El nacimiento de Cristo fue anunciado por una estrella a la que se atribuyó carácter benigno. Orígenes de Alejandría consideraba, no obstante, que esas "esferas de fuego" eran indicios infalibles de catástrofes, enfermedades, guerras y ruinas de imperios. Lactancio en el siglo IV habla de los cometas como de "portentos maravillosos" que "confundirán las mentes de los hombres aterrorizándolos".

Una notoria excepción en medio de la universal superstición la constituye la teoría de Séneca, hasta el punto de que representa sin duda un hito en la historia de la astronomía cometaria.

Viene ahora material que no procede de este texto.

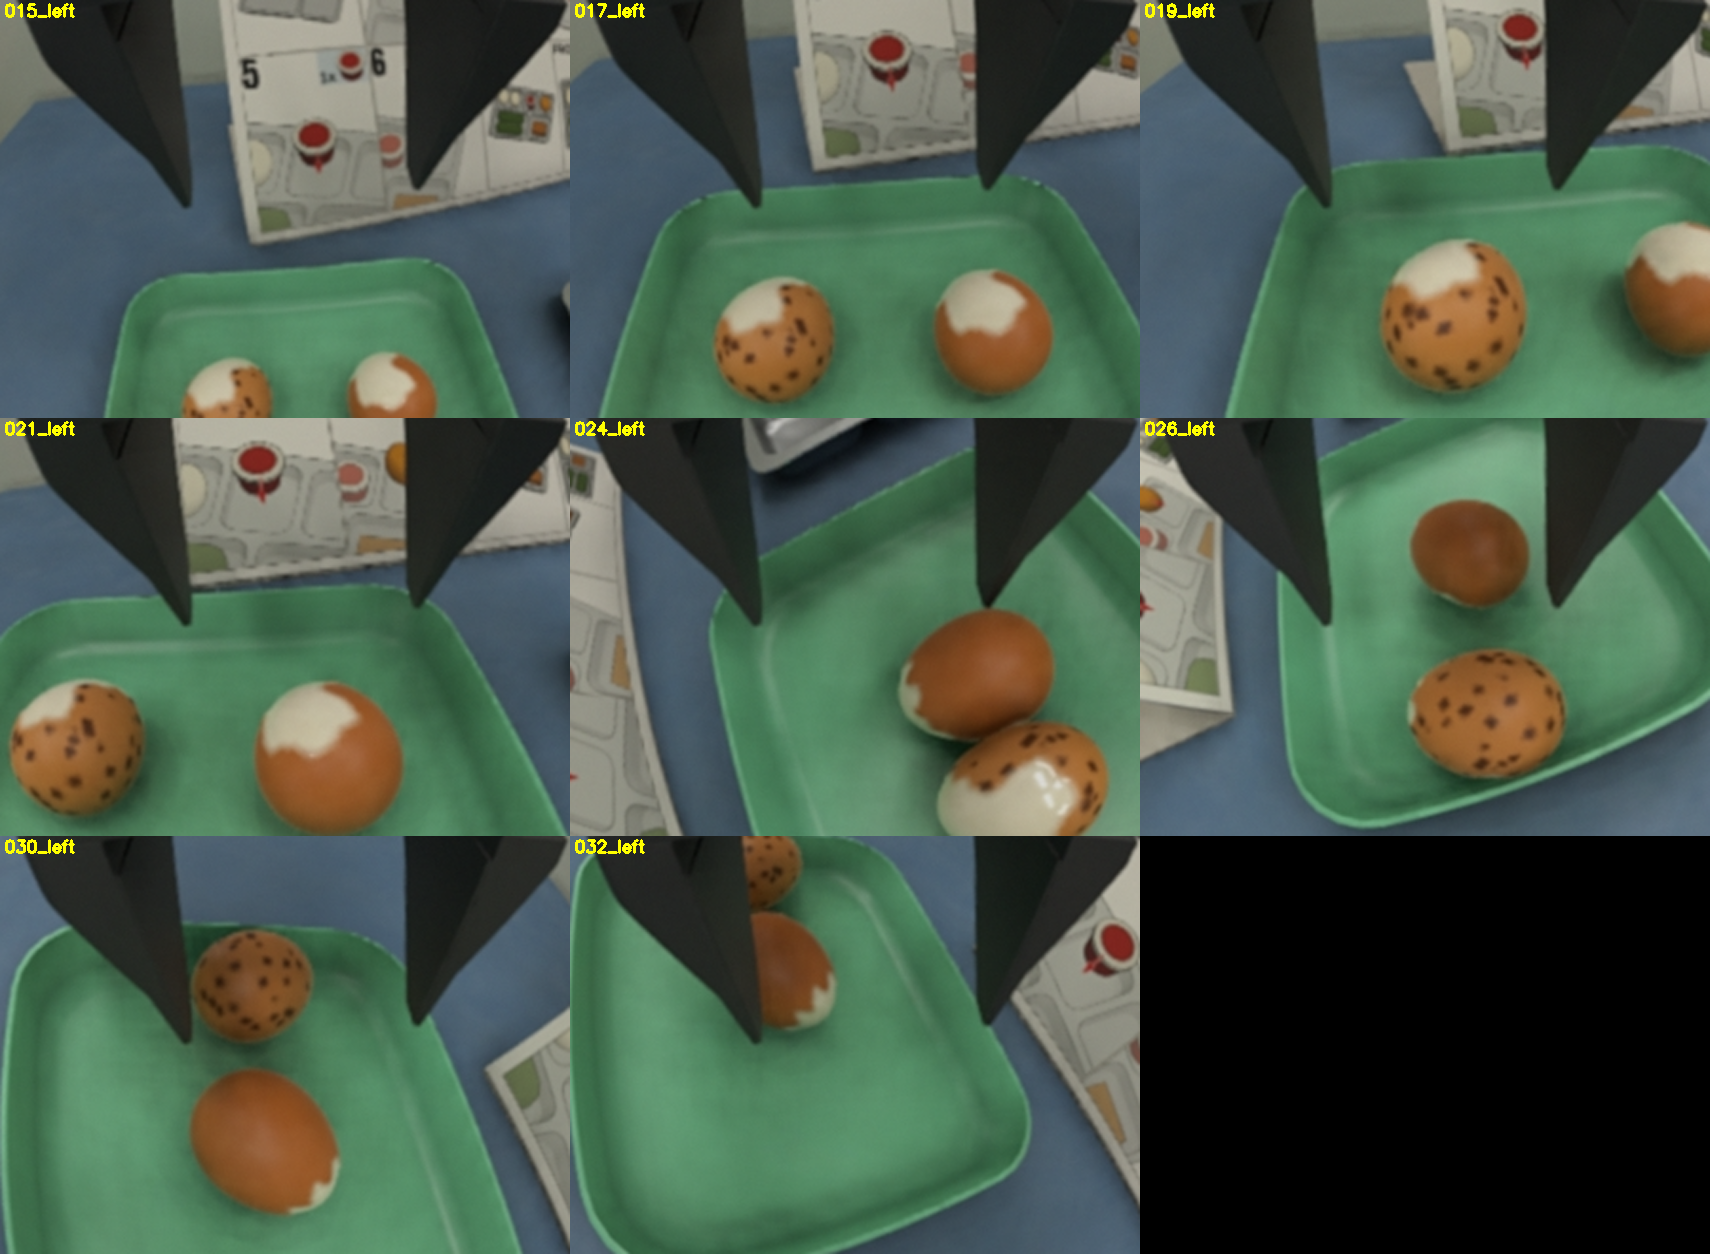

Este autor los consideraba como fenómenos puramente naturales, pese a ser esporádicos, puesto que, afirma, la naturaleza puede tener fenómenos excepcionales, que o son irregulares porque sus apariciones no están sujetas a ninguna norma fija, o bien nos parecen excepcionales porque desconocemos la regularidad que poseen sus movimientos. Para poder conocer esta posible, aunque desconocida, regularidad de apariciones y movimientos "es necesario —nos dice— conocer la relación de todos los cometas que aparecieron antes de nosotros, pues su rareza nos impide deducir la ley de su curso, conocer si su marcha es periódica y si es que un orden constante los conduce regularmente a nuestro cielo".

No los consideró astros sublunares sino pertenecientes a las esferas estelares y por lo tanto sujetos a las leyes planetarias. Indagó acerca de la aparente lentitud de sus movimientos respecto del sol, constatando la relatividad de los movimientos astronómicos cuando se trata de dos cuerpos en movimiento simultáneo. En fin, reconoció la ignorancia de su época augurando mejores tiempos para la ciencia cometaria del porvenir: "Una edad vendrá —escribe en sus Cuestiones naturalesdonde lo que ahora es misterio para nosotros, será claro como el día... y nuestros descendientes se asombrarán de que hayamos ignorado cosas tan simples... Un día cualquiera nacerá un hombre que demostrará en cuál parte del cielo se mueven los cometas, el porqué de su velocidad con respecto a otros planetas, cuál es su tamaño y su naturaleza. Contentémonos por ahora de lo descubierto hasta esta época y que nuestros nietos posean, también ellos, su parte de verdad por descubrir".

Las teorías de Séneca no tuvieron eco inmediato. En la Edad Media prevaleció la superstición antigua sancionada por los Padres de la Iglesia, o los historiadores eclesiásticos. Multitud de hechos, considerados como funestos, fueron atribuidos a los cometas: las muertes de Constantino, Valentiniano, Mahoma, Meroveo y Carlomagno fueron advertidas por un cometa. El milenio fue anunciado por dos cometas, uno en el año 999 y otro en el año 1000, provocando ambos un pánico universal. Una crónica nos ha dejado la descripción de este último: "Habiéndose abierto el cielo, una especie de rayo ardiente cayó sobre la tierra, dejando tras de sí una larga estela luminosa, parecida a un relámpago. Su destello era tal que no sólo aterrorizó a los que cruzaban por el campo sino también a los que permanecían a resguardo en sus hogares. Esta abertura celeste se cerraba lentamente, cuando se vio la figura de un dragón de pies azules y de cabeza que se agrandaba a cada instante". En el siglo XVII Estanislao Lubienietzky publicará en su Theatrum Cometicum una lámina representando este terrorífico fenómeno.

Los años de 1024, 1060, 1106, 1181, 1198 y 1223 vieron muertes de príncipes acompañados de fúnebre séquito cometario. Al fatídico astro de 1066 se le atribuyó la invasión normanda de Inglaterra.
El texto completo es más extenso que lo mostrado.